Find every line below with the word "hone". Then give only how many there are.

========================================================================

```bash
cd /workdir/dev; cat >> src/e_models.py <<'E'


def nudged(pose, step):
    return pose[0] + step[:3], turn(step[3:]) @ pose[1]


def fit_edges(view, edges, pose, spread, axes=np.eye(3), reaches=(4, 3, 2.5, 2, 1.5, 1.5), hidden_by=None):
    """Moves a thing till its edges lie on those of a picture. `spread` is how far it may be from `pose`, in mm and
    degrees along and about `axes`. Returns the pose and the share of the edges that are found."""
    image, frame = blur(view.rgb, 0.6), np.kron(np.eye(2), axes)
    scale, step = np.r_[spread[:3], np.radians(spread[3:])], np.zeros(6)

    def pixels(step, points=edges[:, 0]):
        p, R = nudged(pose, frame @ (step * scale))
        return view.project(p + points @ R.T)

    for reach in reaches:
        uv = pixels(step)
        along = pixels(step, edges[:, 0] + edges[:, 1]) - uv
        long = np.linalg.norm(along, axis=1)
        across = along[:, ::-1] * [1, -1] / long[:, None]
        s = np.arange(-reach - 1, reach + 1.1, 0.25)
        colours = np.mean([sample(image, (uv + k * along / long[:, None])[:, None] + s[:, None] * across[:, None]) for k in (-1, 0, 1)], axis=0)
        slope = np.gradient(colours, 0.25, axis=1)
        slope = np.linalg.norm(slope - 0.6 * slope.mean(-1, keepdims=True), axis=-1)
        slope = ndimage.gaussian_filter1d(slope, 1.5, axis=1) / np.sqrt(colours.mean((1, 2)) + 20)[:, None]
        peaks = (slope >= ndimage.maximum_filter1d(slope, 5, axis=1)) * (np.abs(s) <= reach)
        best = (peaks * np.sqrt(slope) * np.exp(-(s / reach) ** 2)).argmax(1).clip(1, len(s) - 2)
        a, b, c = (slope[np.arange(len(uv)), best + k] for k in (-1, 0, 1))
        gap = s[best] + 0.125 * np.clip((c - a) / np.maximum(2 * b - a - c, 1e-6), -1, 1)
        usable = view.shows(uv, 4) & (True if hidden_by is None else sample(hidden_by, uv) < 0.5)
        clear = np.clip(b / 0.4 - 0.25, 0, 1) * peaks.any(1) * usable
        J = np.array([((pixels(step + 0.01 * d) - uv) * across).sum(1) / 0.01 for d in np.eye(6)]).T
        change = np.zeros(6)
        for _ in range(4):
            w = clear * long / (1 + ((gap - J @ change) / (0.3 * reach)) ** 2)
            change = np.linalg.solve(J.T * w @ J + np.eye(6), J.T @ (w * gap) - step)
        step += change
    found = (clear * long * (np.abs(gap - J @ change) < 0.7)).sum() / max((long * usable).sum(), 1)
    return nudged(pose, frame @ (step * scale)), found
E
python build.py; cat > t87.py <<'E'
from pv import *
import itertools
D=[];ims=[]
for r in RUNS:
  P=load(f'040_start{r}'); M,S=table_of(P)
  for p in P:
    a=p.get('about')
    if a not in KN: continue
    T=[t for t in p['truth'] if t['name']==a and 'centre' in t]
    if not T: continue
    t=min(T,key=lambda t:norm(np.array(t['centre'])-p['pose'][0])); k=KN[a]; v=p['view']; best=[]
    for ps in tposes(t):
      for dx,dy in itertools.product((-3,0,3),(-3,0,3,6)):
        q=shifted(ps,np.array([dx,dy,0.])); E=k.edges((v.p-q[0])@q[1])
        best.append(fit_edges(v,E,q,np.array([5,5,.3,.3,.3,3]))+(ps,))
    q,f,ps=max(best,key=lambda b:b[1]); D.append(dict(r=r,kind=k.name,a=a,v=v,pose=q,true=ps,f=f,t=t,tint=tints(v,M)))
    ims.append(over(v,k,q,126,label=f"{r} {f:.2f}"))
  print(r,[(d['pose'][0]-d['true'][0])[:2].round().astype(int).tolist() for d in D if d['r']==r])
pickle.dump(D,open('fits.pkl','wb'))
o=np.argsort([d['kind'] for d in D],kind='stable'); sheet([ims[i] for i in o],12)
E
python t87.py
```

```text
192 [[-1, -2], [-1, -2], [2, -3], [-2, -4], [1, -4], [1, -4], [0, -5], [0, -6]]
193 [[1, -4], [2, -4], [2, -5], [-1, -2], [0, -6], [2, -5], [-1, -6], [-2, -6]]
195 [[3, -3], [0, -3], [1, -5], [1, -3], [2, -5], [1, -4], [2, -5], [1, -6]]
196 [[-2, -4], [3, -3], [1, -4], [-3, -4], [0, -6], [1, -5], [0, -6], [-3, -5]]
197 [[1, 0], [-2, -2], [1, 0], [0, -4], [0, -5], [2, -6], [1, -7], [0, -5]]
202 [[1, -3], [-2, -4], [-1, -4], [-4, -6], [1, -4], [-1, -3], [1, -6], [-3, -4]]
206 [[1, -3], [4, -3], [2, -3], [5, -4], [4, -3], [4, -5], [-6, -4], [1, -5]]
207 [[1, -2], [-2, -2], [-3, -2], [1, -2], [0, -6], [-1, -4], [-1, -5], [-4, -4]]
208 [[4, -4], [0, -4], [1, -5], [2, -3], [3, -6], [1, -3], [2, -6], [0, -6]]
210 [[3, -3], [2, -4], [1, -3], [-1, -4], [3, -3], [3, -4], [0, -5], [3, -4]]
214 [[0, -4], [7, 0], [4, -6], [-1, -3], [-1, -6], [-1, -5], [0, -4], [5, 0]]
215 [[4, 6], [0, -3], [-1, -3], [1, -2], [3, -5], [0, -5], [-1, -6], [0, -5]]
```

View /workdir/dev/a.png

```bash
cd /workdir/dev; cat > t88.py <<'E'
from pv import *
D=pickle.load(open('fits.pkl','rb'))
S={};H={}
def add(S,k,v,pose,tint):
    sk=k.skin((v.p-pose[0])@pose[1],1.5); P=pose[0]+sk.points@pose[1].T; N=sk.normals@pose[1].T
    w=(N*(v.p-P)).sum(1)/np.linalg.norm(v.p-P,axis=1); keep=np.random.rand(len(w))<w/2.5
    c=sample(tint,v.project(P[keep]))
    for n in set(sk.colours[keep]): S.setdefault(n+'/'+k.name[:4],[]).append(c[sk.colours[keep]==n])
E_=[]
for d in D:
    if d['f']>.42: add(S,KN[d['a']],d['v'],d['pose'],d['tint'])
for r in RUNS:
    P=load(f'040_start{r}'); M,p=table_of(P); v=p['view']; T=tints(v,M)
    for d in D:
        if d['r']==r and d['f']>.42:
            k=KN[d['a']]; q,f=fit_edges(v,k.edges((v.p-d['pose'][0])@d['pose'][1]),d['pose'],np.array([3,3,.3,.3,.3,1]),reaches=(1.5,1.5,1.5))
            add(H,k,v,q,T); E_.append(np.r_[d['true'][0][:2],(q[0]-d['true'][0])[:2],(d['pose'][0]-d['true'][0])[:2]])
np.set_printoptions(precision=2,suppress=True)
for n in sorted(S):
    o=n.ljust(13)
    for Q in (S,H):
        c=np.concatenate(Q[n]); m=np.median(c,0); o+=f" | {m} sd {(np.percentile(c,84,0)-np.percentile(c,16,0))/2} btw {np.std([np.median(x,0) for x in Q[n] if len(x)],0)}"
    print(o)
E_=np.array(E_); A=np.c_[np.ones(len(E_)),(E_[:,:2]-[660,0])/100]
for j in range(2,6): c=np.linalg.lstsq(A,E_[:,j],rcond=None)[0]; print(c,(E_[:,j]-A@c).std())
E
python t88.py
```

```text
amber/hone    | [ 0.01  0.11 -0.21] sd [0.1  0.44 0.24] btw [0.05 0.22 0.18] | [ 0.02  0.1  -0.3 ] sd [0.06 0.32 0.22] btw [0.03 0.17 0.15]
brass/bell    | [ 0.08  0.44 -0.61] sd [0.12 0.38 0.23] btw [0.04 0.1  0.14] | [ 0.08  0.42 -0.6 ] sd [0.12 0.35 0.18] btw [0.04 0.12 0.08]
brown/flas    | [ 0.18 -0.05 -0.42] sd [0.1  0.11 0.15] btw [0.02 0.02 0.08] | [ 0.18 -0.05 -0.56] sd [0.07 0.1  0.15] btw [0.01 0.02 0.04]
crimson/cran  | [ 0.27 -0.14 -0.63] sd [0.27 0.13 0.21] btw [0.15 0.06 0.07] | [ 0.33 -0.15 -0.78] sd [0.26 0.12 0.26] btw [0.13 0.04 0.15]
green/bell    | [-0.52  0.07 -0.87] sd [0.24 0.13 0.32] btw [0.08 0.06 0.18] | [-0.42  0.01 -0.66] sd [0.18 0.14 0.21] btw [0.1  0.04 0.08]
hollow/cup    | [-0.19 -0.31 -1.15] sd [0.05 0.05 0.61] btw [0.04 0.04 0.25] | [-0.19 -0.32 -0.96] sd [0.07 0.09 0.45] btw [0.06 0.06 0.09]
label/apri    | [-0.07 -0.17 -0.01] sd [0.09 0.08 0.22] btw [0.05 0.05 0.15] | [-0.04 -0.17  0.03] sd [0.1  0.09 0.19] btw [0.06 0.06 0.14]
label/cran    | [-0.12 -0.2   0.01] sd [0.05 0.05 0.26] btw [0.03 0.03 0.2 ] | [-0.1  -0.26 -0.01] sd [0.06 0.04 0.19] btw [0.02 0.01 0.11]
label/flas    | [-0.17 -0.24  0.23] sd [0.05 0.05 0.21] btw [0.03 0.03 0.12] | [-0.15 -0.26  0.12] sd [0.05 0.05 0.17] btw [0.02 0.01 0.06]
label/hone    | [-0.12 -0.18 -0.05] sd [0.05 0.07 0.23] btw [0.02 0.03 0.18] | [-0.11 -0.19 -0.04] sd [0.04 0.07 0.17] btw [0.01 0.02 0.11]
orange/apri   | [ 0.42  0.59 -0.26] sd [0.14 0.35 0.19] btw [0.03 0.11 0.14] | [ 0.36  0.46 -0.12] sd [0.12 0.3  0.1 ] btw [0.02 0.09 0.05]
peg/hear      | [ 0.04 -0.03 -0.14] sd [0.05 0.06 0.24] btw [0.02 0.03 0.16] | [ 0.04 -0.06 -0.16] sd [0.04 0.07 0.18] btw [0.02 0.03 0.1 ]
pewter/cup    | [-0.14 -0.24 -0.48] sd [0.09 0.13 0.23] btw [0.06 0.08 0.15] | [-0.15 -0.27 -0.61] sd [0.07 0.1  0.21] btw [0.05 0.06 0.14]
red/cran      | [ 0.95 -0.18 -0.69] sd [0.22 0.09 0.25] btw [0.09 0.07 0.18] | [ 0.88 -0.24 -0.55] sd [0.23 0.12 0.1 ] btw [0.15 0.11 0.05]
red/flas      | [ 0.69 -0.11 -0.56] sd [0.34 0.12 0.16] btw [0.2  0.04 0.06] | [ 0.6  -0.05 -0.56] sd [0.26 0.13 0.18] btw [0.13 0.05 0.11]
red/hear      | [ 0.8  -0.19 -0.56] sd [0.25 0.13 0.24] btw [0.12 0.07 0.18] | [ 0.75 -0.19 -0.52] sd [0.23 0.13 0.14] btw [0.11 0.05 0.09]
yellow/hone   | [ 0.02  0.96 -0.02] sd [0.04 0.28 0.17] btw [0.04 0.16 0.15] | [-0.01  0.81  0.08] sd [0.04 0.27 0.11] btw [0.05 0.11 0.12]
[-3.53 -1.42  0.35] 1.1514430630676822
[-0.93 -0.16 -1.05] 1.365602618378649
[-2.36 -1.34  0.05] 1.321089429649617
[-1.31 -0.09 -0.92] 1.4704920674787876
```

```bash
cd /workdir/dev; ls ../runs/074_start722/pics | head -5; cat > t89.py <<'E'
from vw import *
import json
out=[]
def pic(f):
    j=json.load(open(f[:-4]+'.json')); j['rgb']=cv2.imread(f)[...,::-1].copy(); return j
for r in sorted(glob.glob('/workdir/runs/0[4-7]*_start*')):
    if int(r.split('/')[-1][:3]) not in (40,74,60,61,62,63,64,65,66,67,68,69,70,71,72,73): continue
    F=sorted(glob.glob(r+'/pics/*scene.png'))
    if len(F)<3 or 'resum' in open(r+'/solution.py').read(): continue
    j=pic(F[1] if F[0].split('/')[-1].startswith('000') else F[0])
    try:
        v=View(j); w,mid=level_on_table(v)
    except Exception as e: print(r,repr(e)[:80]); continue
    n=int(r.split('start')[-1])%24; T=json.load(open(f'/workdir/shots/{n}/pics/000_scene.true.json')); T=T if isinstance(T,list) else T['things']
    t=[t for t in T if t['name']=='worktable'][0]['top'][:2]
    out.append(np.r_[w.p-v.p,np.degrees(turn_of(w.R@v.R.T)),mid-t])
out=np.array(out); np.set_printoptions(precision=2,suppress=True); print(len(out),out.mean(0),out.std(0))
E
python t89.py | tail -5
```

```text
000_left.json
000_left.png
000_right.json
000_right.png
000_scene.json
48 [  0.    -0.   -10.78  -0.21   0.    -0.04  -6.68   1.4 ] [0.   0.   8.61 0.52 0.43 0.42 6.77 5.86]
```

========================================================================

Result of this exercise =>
3